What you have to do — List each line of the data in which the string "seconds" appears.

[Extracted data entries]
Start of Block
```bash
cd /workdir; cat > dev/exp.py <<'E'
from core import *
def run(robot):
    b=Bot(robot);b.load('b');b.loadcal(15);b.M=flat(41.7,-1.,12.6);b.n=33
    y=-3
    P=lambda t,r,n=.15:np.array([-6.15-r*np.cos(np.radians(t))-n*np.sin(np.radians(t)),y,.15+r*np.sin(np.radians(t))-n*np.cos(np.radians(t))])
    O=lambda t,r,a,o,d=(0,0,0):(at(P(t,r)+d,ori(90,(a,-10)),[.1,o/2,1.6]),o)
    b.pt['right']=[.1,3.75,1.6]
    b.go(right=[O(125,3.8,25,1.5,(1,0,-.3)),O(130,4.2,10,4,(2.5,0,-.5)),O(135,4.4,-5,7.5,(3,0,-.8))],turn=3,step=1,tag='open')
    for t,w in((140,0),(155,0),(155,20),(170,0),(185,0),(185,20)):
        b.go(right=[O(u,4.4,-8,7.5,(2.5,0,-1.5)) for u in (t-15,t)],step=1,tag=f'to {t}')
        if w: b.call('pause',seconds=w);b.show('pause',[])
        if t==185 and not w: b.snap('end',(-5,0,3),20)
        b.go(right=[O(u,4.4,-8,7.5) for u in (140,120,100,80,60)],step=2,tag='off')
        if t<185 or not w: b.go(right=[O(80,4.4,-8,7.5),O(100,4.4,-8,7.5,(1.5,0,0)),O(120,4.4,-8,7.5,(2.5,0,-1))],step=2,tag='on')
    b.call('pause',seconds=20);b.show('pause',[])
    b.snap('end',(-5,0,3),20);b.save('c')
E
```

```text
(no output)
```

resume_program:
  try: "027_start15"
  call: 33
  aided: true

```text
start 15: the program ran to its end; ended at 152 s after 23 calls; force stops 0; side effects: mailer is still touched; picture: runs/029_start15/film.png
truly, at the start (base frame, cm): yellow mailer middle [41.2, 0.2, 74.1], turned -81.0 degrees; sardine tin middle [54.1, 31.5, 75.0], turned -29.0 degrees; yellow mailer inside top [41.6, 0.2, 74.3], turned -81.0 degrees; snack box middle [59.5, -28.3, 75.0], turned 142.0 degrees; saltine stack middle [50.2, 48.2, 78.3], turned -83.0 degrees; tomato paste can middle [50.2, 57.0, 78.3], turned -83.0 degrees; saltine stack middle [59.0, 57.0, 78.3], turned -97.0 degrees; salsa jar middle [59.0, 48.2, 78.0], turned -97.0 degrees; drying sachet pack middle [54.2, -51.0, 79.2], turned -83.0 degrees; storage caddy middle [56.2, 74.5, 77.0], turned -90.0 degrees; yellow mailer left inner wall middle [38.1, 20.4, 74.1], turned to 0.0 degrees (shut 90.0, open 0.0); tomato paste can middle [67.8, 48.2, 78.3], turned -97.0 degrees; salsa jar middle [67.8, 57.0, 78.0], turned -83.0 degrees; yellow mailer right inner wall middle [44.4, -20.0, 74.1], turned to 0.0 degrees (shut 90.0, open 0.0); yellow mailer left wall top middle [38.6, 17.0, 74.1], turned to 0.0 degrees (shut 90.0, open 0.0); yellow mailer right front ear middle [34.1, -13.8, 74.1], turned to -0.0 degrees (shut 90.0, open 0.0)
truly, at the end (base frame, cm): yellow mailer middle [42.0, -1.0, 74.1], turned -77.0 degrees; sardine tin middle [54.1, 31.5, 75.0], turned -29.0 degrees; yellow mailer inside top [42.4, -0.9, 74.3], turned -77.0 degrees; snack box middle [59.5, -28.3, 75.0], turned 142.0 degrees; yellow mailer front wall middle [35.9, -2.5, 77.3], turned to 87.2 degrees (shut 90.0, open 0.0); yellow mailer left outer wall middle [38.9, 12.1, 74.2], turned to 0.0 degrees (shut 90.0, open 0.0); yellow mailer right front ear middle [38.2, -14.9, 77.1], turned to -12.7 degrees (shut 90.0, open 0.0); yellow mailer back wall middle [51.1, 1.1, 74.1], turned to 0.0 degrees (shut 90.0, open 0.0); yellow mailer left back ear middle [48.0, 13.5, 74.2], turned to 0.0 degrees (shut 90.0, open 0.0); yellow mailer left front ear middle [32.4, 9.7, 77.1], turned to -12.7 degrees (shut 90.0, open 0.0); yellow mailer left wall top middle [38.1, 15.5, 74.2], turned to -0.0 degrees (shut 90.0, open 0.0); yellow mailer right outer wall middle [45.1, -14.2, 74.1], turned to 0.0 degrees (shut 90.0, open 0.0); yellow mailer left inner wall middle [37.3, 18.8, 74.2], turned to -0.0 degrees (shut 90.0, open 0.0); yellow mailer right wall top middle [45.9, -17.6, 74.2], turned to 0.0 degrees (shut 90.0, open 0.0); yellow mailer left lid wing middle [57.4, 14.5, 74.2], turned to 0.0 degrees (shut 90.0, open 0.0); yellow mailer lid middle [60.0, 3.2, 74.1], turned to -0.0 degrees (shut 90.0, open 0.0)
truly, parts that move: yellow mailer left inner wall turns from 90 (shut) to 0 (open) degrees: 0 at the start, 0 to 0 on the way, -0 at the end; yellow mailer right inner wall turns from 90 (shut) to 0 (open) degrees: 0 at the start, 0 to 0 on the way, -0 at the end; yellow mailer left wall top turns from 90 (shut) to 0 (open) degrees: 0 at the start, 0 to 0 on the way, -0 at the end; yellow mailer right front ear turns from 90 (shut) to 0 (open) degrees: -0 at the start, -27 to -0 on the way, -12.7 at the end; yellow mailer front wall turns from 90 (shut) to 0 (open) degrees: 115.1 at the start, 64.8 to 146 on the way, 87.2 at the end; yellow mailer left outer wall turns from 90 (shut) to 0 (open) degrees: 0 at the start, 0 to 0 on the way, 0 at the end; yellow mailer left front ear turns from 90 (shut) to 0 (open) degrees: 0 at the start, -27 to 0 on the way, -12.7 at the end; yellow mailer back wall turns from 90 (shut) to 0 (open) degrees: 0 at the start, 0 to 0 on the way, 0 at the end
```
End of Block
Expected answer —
        if w: b.call('pause',seconds=w);b.show('pause',[])
    b.call('pause',seconds=20);b.show('pause',[])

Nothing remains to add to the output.